In general, it is often difficult to correctly match local keypoints [26, 28] by using only the similarity between SIFT descriptors when complex local deformation and outliers exist in brain images.

The deformation invariant local feature descriptor was presented in [29], however this topic is beyond the scope of this paper.Although the results of these above methods clearly demonstrate the power of local invariant feature-based nonrigid deformations, the desired landmark-based registration algorithm should establish robust control point correspondence to accurately model the complex local deformation around the tumor resection region.
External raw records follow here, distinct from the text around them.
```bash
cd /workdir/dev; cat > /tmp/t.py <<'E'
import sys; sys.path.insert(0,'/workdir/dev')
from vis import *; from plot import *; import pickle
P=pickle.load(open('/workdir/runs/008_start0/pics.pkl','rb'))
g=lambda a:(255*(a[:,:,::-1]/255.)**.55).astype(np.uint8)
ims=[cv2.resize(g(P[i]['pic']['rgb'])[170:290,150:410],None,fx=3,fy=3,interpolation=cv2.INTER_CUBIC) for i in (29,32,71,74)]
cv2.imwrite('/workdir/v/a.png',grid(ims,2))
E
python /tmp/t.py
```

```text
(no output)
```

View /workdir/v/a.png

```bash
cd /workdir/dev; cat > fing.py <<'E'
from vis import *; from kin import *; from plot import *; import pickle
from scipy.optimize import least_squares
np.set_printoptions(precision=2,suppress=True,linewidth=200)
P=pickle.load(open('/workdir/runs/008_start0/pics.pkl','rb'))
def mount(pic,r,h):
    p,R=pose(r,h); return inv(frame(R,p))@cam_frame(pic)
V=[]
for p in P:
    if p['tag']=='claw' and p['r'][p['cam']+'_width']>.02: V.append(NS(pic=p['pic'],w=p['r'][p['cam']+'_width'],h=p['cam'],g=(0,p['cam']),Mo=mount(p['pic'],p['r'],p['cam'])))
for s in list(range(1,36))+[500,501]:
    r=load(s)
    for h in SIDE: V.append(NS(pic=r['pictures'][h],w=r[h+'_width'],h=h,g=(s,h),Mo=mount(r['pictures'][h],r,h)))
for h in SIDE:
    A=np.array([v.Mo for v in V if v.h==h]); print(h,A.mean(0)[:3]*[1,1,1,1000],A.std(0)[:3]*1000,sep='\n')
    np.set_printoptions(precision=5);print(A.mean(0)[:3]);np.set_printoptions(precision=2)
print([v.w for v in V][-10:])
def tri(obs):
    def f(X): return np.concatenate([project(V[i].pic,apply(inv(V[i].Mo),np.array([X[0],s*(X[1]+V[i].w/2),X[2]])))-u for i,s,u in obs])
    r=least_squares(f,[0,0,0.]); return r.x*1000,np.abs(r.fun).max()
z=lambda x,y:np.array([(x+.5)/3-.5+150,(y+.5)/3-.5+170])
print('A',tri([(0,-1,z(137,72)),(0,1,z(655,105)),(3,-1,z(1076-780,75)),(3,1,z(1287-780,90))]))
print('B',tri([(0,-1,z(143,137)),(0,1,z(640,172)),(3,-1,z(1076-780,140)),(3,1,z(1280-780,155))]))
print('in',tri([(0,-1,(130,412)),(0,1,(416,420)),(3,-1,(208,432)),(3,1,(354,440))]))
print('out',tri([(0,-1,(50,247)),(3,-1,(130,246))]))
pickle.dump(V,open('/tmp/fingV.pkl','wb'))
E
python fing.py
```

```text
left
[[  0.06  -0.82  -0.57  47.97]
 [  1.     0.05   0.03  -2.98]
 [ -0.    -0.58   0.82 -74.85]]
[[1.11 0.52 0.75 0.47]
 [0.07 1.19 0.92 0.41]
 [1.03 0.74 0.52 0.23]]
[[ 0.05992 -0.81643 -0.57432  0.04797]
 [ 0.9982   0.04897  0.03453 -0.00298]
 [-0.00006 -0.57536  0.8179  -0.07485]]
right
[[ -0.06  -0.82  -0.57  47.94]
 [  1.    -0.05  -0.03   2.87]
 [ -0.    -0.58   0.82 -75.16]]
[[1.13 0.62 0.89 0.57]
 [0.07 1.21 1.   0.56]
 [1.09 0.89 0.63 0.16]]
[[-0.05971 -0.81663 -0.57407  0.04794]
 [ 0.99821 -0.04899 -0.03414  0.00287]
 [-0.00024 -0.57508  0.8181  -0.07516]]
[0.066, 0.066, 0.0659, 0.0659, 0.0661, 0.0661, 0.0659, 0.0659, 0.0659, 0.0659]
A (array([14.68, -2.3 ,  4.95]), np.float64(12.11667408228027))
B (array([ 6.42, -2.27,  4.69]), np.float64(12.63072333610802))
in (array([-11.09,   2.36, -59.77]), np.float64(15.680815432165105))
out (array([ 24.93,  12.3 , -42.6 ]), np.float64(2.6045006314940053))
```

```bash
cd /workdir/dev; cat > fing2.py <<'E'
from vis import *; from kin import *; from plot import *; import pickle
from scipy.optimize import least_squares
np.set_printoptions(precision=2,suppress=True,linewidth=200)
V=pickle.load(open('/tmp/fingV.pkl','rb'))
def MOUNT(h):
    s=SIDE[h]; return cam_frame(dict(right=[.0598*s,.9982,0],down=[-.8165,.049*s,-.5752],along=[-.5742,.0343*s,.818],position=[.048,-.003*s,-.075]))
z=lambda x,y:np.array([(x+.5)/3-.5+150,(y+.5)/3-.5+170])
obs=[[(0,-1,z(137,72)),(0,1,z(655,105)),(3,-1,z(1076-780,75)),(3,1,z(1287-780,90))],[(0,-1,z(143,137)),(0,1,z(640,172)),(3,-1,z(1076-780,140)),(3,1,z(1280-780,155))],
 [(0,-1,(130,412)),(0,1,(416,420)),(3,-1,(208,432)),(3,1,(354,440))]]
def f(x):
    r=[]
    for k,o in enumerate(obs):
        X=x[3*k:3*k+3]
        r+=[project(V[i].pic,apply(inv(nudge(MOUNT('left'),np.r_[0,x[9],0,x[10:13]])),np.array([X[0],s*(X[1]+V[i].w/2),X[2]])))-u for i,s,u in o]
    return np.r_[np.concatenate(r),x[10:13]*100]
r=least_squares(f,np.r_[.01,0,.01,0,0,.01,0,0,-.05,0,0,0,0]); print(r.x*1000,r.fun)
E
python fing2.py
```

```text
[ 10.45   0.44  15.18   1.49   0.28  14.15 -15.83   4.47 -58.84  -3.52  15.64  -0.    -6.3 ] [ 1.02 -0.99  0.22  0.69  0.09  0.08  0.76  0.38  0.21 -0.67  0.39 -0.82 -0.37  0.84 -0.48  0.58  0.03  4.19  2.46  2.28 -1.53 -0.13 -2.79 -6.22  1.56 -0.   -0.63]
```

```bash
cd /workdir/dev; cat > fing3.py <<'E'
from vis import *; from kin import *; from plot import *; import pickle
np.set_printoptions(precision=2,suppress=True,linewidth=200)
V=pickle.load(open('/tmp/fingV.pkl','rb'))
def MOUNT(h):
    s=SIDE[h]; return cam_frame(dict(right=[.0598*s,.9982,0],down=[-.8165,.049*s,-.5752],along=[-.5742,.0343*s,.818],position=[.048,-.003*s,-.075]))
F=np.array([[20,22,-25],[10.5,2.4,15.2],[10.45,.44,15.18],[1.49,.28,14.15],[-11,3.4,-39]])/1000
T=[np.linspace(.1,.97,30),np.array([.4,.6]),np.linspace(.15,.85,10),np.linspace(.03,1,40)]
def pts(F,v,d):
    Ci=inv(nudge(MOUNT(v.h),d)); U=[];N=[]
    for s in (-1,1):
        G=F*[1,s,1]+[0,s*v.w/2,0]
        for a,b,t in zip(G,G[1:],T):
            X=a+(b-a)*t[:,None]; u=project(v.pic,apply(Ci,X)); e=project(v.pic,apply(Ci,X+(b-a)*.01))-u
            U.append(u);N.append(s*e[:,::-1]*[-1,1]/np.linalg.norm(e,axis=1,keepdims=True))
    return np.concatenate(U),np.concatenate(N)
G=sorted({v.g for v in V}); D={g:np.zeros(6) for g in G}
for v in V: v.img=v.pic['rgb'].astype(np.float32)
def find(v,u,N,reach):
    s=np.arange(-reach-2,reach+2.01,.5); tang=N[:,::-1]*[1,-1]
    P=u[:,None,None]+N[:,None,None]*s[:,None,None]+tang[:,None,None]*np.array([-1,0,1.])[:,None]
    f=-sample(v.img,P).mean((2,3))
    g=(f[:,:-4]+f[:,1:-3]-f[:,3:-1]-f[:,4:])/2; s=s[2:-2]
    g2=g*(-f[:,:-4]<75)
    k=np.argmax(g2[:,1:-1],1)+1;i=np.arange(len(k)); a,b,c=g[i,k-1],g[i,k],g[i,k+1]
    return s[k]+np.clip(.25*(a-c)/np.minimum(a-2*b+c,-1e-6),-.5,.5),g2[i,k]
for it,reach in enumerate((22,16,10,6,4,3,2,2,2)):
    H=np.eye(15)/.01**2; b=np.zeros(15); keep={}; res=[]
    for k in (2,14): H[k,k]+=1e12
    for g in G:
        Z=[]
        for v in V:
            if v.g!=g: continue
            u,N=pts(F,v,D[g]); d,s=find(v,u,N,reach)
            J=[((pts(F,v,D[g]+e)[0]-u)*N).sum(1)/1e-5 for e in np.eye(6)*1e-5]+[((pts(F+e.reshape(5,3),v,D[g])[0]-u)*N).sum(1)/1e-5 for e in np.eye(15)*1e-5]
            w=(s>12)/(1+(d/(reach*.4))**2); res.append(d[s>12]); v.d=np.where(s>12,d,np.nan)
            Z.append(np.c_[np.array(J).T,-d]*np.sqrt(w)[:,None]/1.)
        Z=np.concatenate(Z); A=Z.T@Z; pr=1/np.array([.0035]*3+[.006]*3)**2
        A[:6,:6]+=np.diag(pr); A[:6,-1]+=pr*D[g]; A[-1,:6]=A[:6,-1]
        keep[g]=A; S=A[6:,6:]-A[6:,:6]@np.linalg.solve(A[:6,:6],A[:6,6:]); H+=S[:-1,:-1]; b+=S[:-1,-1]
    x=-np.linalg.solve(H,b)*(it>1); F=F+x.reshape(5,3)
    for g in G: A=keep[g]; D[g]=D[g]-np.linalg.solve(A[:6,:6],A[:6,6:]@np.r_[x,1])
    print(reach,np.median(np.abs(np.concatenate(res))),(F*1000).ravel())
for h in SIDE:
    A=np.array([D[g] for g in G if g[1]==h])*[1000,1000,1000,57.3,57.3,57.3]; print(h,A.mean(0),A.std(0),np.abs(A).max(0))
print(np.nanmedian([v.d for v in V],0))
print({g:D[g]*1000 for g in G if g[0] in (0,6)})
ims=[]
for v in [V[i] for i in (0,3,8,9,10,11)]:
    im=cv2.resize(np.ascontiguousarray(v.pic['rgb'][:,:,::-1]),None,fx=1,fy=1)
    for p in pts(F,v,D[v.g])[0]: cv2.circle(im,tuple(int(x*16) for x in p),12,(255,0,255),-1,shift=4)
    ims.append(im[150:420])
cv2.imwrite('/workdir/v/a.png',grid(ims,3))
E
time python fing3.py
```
To find robust point correspondence, some approaches are proposed including soft correspondence detections [20, 35], joint clustering-matching strategy [36] and modeling point sets by kernel density function [37].

Compared with the classical template matching, the iterative closest point [38] and the correspondence by sensitivity to movement [39], the self-organizing map [40] algorithm was considered in [41] to be the most effective method in 2D feature point correspondence detection. However, these methods do not consider the complexity of correspondence detection in the context of local large structure distortion combined with the outliers. In this work, we first compute the global correspondence between the contiguous matching areas of normal tissues and the tumor regions in the two images by using MI-based rigid registration method.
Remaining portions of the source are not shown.